Well, it can be safer! A chain is only as strong as its weakest link. Anytime you place an unmonitored and non-redundant component (the single solenoid directional valve) into a control circuit you do not have the optimum chain of control reliability. In this case the directional valve is not the strongest link for this particular application. 

Let's do an informal failure analysis. We will assume that the operator has depressed both electronic palm buttons to initiate the machine cycle and then notices that the part is not positioned correctly. Attempting to reposition the part, he lets go of the buttons to stop the machine cycle, which should retract the cylinder away from the hold position. However, the directional valve sticks in the extend clamp position. Even though the operator has let go of the button and the electrical control has operated correctly, removing the electrical signal to the valve, the cylinder will continue to extend creating the potential that the operator's hand will be injured. 

How should this circuit have been designed?
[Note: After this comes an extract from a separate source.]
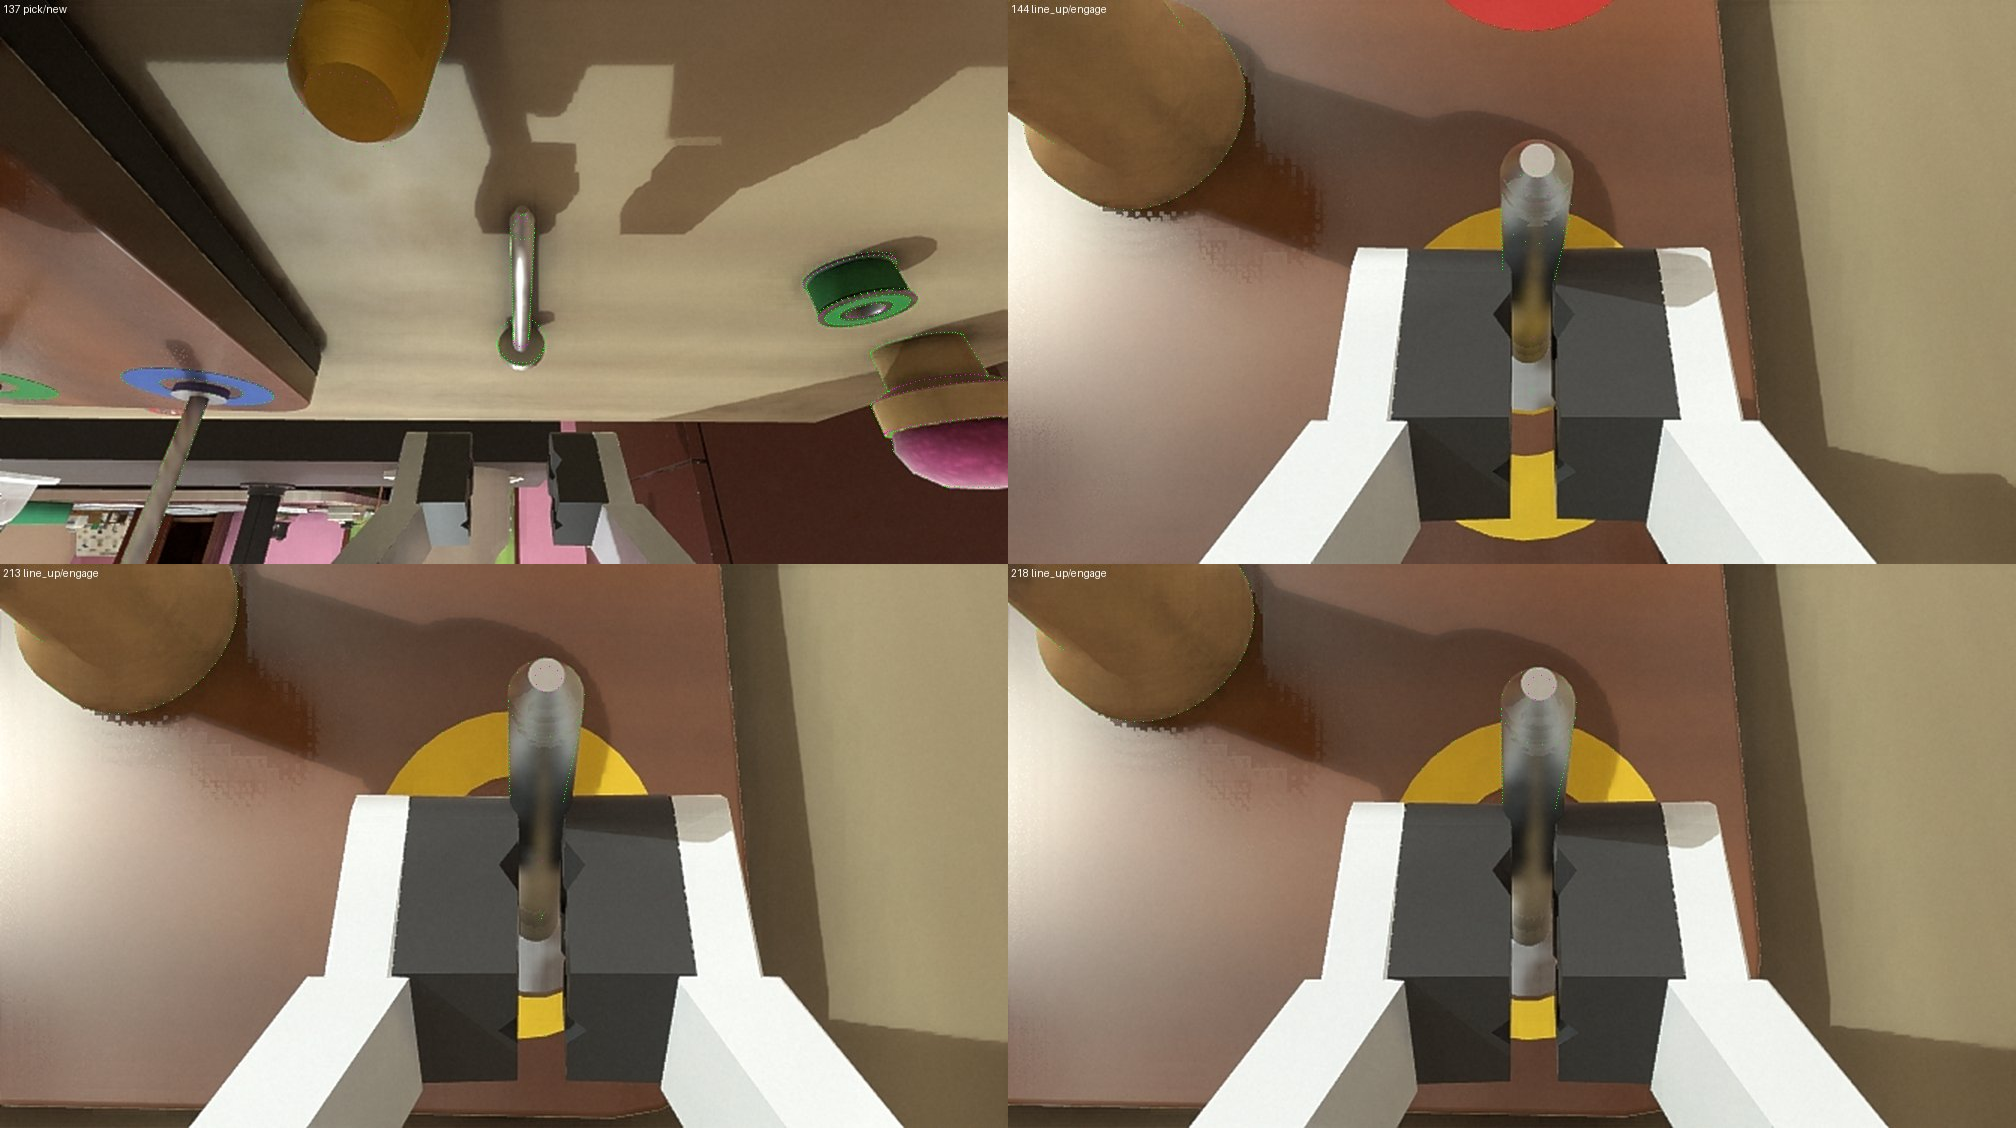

The engineer should have looked at the entire system, pneumatic as well as electronic. IEC 812 section 3.3 Definition of the System Functional Structure states that "…where relevant, non-electrical items must be considered." This would indicate that the "system" starts with the input devices (palm buttons) and ends with the device that causes the motion to occur (the pneumatic or hydraulic valve, or other device). Looking at the entire system, the engineer should have specified the valve as a "control reliable valve for a critical application" and written a globally compliant specification such that the valve:

· Must be redundant in function
· Must be self-monitoring and locking, without any dependency on external machine control or safety circuitry (In other words the valve should lock out and prohibit further operation if a valve abnormality occurs.)
· Must "fail" to the safest position
· Should have a dedicated, specific function reset input and prohibit reset by removal or re-application of pneumatic, hydraulic, or electrical power
· Must not be able to be automatically reset if the solenoids are energized.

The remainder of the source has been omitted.